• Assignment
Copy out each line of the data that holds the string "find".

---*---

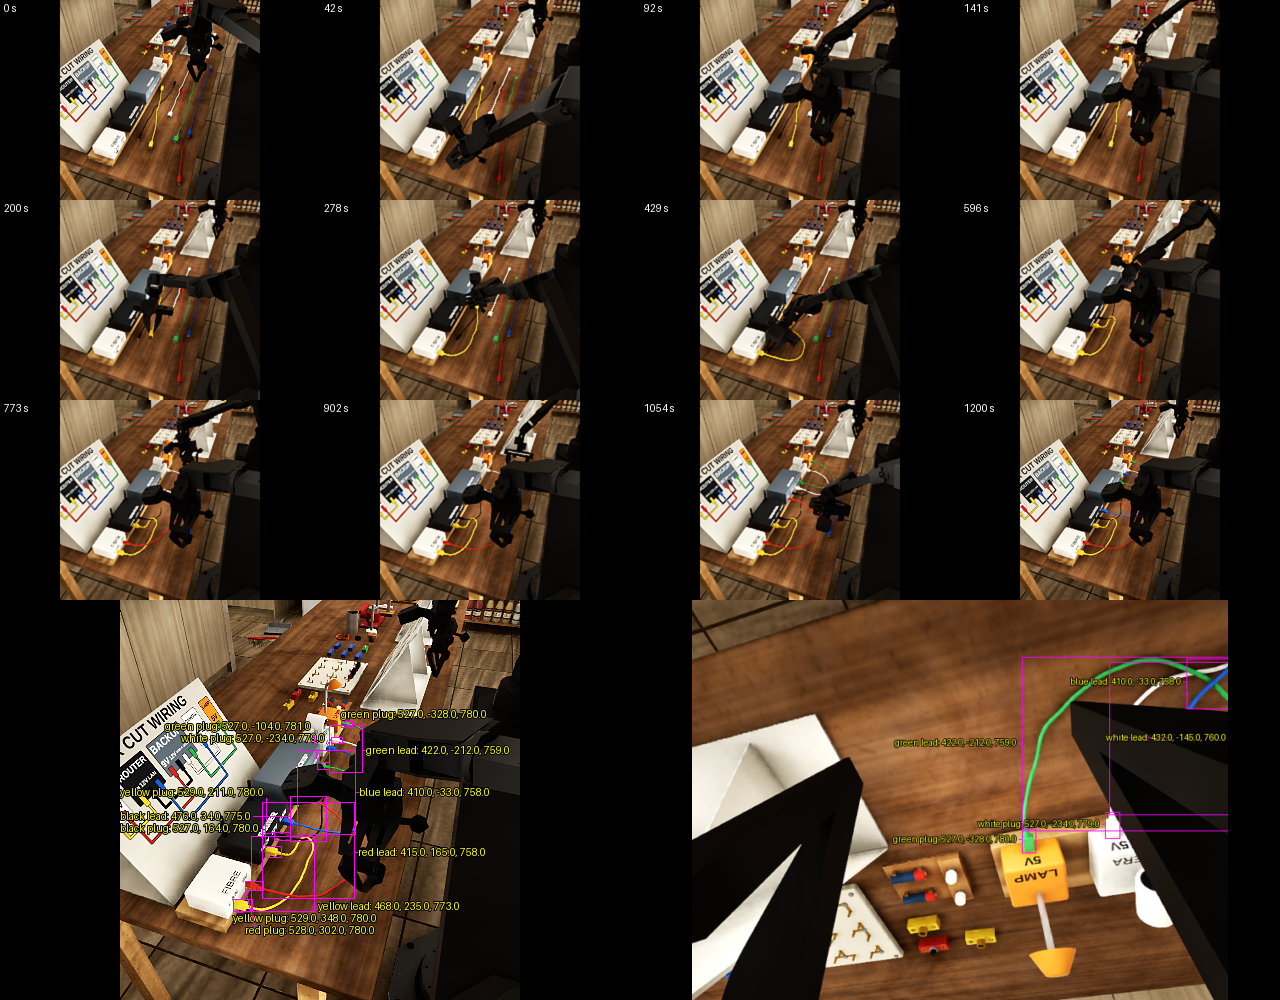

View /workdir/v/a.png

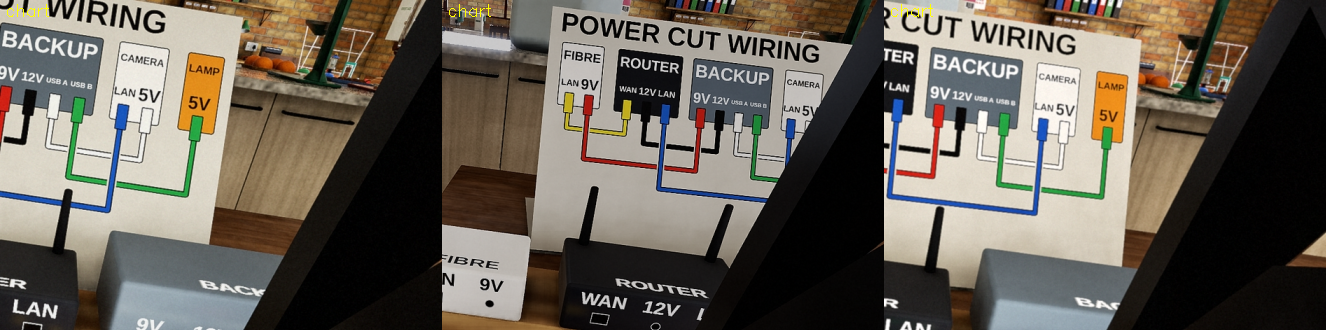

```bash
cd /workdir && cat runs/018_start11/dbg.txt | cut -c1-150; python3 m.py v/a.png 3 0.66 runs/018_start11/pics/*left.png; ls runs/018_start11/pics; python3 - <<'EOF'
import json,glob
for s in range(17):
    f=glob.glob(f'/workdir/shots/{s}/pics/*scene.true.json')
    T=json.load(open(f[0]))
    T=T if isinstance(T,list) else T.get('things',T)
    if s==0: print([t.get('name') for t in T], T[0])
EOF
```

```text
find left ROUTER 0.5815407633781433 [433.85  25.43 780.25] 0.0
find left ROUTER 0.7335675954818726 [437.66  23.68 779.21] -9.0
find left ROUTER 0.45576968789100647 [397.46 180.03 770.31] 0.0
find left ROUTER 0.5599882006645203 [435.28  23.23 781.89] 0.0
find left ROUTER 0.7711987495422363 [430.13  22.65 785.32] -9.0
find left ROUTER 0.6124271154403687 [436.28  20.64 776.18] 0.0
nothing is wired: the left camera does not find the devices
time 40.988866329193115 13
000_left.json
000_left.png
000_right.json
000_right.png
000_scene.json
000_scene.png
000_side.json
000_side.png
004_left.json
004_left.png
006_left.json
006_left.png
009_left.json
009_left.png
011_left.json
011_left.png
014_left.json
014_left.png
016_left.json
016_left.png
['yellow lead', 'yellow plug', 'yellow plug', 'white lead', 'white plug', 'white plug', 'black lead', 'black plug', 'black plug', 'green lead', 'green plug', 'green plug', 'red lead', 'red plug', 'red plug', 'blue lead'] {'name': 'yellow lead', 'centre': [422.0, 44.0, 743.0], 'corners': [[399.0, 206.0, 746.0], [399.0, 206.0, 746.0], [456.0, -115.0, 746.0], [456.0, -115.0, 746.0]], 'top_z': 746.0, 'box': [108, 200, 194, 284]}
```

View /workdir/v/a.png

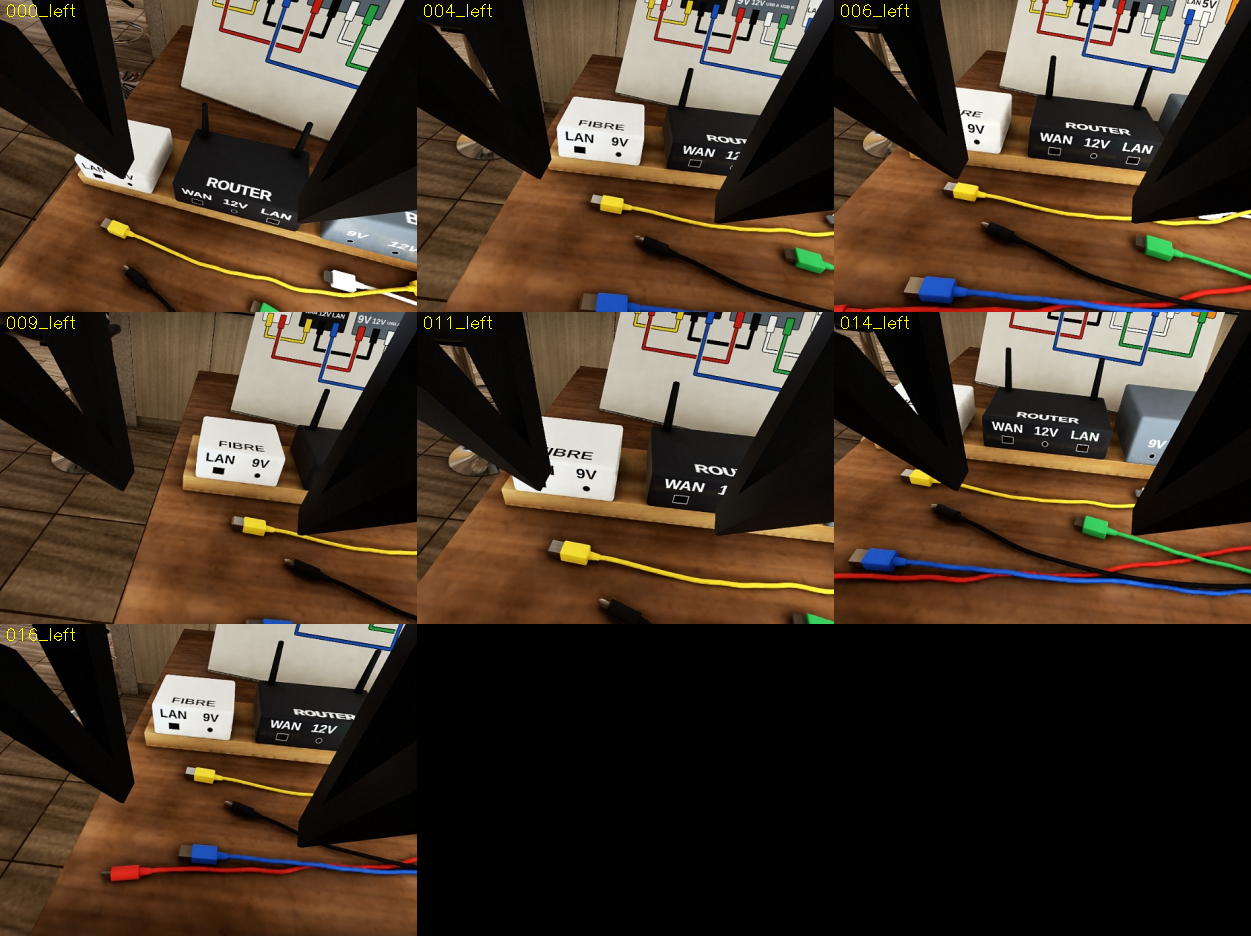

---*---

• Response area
find left ROUTER 0.5815407633781433 [433.85  25.43 780.25] 0.0
find left ROUTER 0.7335675954818726 [437.66  23.68 779.21] -9.0
find left ROUTER 0.45576968789100647 [397.46 180.03 770.31] 0.0
find left ROUTER 0.5599882006645203 [435.28  23.23 781.89] 0.0
find left ROUTER 0.7711987495422363 [430.13  22.65 785.32] -9.0
find left ROUTER 0.6124271154403687 [436.28  20.64 776.18] 0.0
nothing is wired: the left camera does not find the devices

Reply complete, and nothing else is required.